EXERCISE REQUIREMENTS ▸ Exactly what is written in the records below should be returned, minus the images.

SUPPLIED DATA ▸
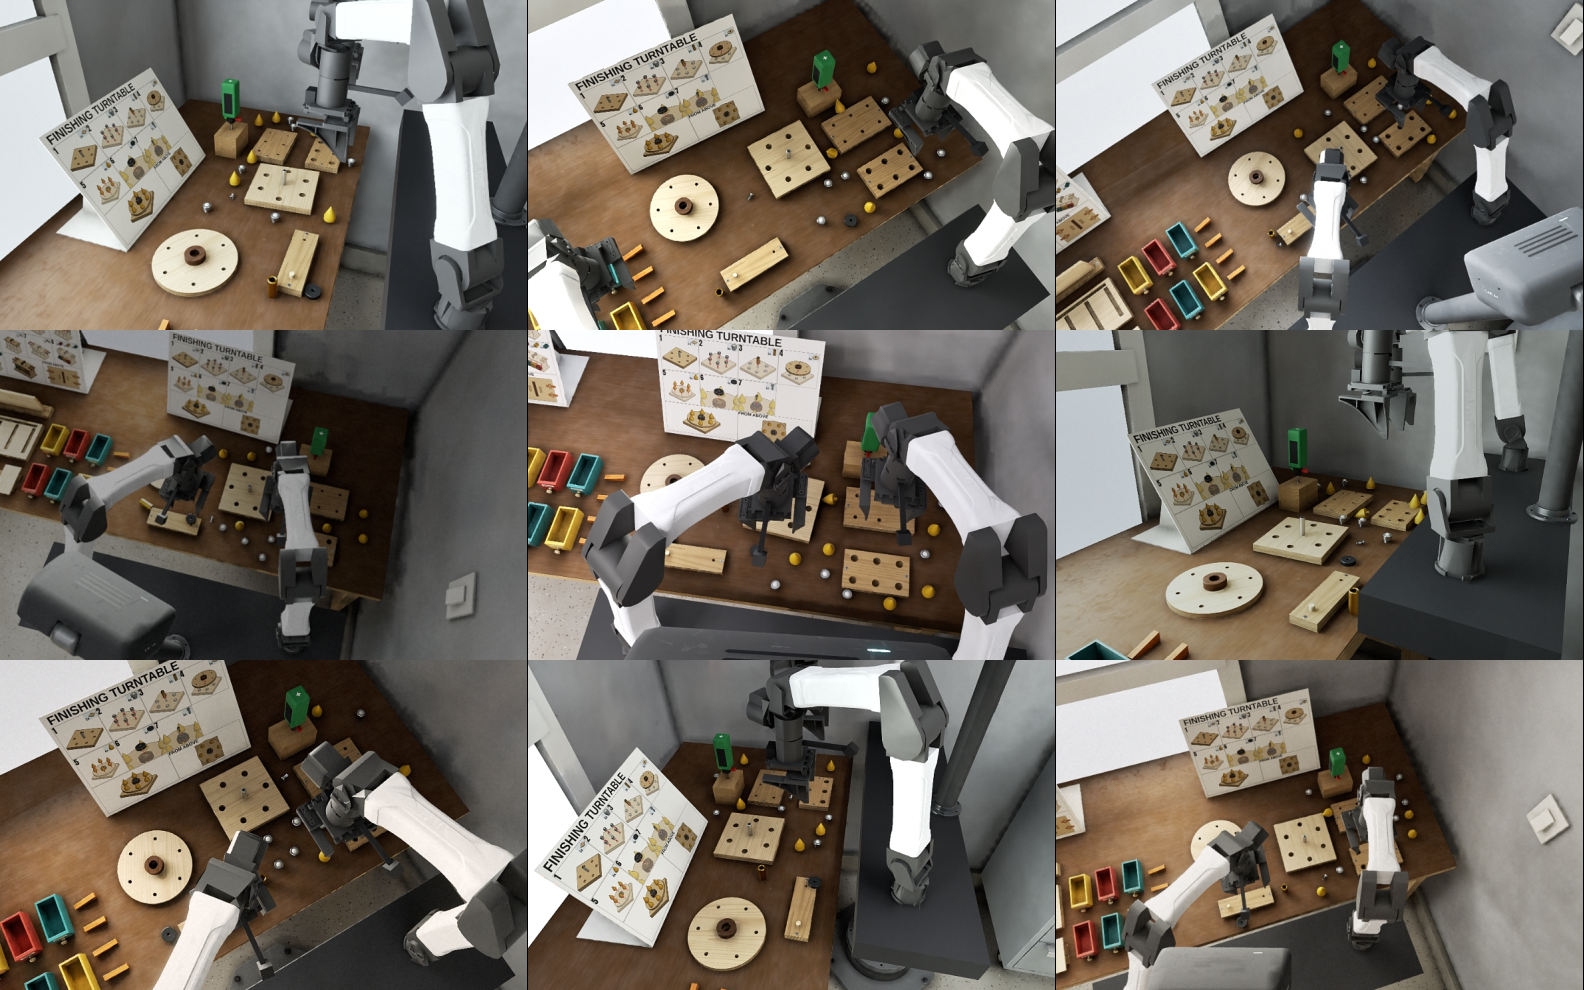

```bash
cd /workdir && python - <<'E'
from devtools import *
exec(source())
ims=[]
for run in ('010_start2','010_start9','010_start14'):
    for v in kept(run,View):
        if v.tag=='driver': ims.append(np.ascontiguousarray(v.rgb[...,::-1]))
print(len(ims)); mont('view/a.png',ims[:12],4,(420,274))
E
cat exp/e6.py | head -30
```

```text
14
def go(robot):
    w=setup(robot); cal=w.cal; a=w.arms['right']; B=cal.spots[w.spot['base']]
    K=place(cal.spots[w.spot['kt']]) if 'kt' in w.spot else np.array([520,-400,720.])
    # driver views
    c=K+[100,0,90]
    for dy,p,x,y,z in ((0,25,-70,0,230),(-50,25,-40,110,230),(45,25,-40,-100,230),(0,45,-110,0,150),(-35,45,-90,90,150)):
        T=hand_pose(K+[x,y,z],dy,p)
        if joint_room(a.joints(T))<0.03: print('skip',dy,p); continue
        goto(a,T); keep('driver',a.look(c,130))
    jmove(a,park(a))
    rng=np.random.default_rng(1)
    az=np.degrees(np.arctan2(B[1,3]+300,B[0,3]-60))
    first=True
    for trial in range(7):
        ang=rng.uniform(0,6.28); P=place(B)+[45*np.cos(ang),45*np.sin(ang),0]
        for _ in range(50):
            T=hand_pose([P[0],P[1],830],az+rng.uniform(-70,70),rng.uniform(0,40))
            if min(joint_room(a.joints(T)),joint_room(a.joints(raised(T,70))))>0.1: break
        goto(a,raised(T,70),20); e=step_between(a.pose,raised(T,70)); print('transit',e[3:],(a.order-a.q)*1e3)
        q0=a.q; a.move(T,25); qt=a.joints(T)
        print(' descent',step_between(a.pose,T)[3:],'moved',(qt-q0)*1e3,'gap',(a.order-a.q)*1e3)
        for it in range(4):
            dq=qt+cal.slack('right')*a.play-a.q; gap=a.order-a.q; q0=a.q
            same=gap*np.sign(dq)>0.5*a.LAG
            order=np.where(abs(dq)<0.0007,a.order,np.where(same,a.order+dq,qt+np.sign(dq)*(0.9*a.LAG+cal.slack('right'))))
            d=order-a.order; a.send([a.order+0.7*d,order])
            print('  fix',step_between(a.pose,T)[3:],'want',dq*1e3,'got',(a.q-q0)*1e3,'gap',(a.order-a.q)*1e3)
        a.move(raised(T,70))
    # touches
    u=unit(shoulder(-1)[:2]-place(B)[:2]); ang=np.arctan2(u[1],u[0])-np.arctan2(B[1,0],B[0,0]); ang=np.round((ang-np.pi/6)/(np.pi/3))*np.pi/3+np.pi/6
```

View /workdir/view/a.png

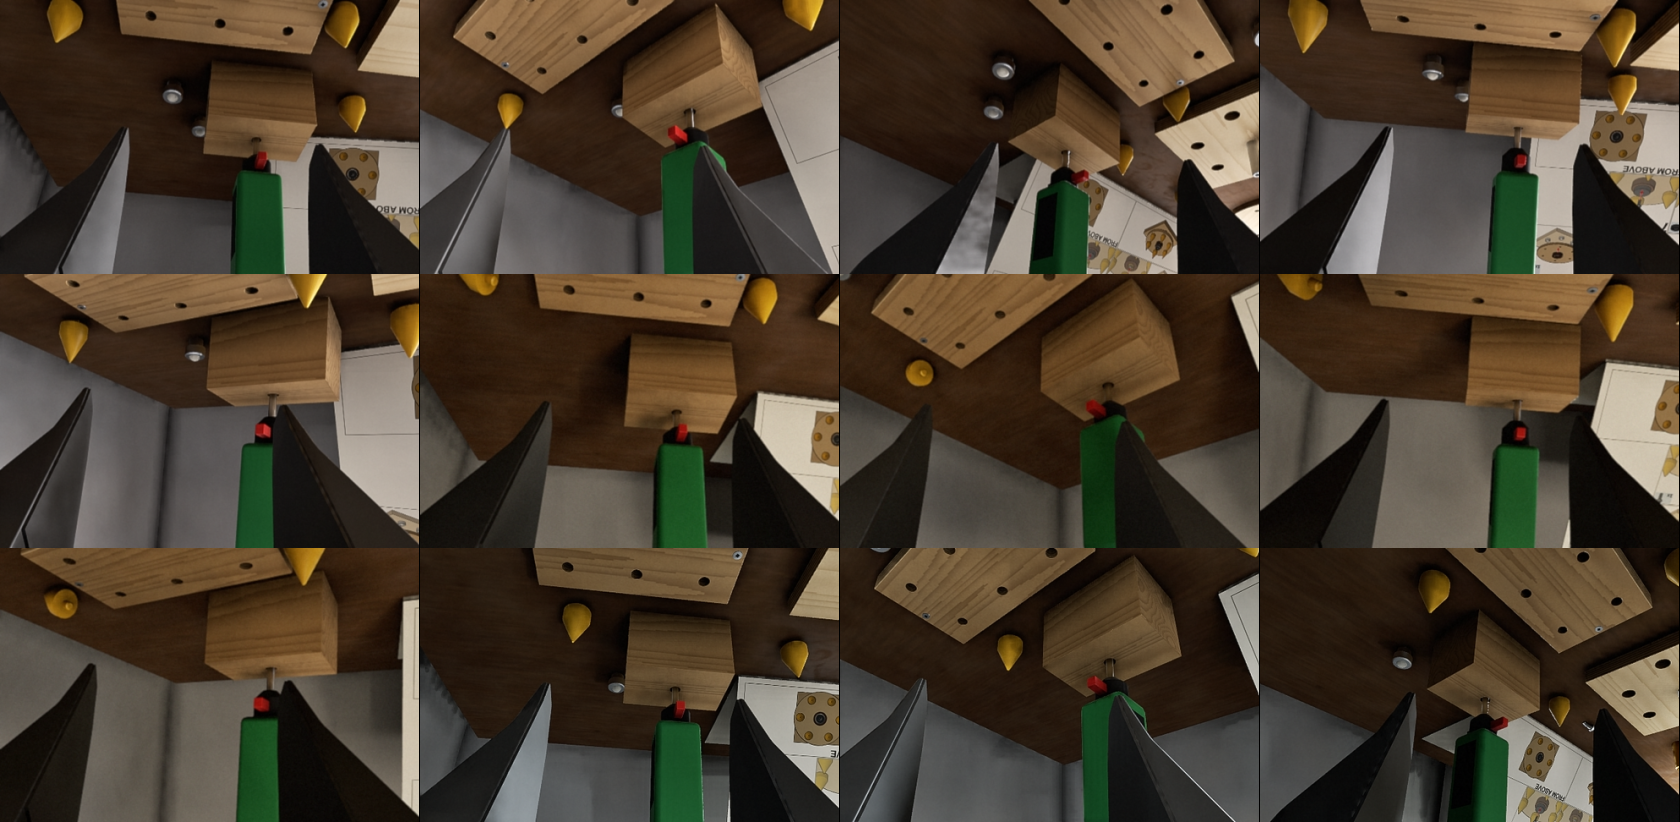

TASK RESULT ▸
```bash
cd /workdir && python - <<'E'
from devtools import *
exec(source())
ims=[]
for run in ('010_start2','010_start9','010_start14'):
    for v in kept(run,View):
        if v.tag=='driver': ims.append(np.ascontiguousarray(v.rgb[...,::-1]))
print(len(ims)); mont('view/a.png',ims[:12],4,(420,274))
E
cat exp/e6.py | head -30
```

```text
14
def go(robot):
    w=setup(robot); cal=w.cal; a=w.arms['right']; B=cal.spots[w.spot['base']]
    K=place(cal.spots[w.spot['kt']]) if 'kt' in w.spot else np.array([520,-400,720.])
    # driver views
    c=K+[100,0,90]
    for dy,p,x,y,z in ((0,25,-70,0,230),(-50,25,-40,110,230),(45,25,-40,-100,230),(0,45,-110,0,150),(-35,45,-90,90,150)):
        T=hand_pose(K+[x,y,z],dy,p)
        if joint_room(a.joints(T))<0.03: print('skip',dy,p); continue
        goto(a,T); keep('driver',a.look(c,130))
    jmove(a,park(a))
    rng=np.random.default_rng(1)
    az=np.degrees(np.arctan2(B[1,3]+300,B[0,3]-60))
    first=True
    for trial in range(7):
        ang=rng.uniform(0,6.28); P=place(B)+[45*np.cos(ang),45*np.sin(ang),0]
        for _ in range(50):
            T=hand_pose([P[0],P[1],830],az+rng.uniform(-70,70),rng.uniform(0,40))
            if min(joint_room(a.joints(T)),joint_room(a.joints(raised(T,70))))>0.1: break
        goto(a,raised(T,70),20); e=step_between(a.pose,raised(T,70)); print('transit',e[3:],(a.order-a.q)*1e3)
        q0=a.q; a.move(T,25); qt=a.joints(T)
        print(' descent',step_between(a.pose,T)[3:],'moved',(qt-q0)*1e3,'gap',(a.order-a.q)*1e3)
        for it in range(4):
            dq=qt+cal.slack('right')*a.play-a.q; gap=a.order-a.q; q0=a.q
            same=gap*np.sign(dq)>0.5*a.LAG
            order=np.where(abs(dq)<0.0007,a.order,np.where(same,a.order+dq,qt+np.sign(dq)*(0.9*a.LAG+cal.slack('right'))))
            d=order-a.order; a.send([a.order+0.7*d,order])
            print('  fix',step_between(a.pose,T)[3:],'want',dq*1e3,'got',(a.q-q0)*1e3,'gap',(a.order-a.q)*1e3)
        a.move(raised(T,70))
    # touches
    u=unit(shoulder(-1)[:2]-place(B)[:2]); ang=np.arctan2(u[1],u[0])-np.arctan2(B[1,0],B[0,0]); ang=np.round((ang-np.pi/6)/(np.pi/3))*np.pi/3+np.pi/6
```

View /workdir/view/a.png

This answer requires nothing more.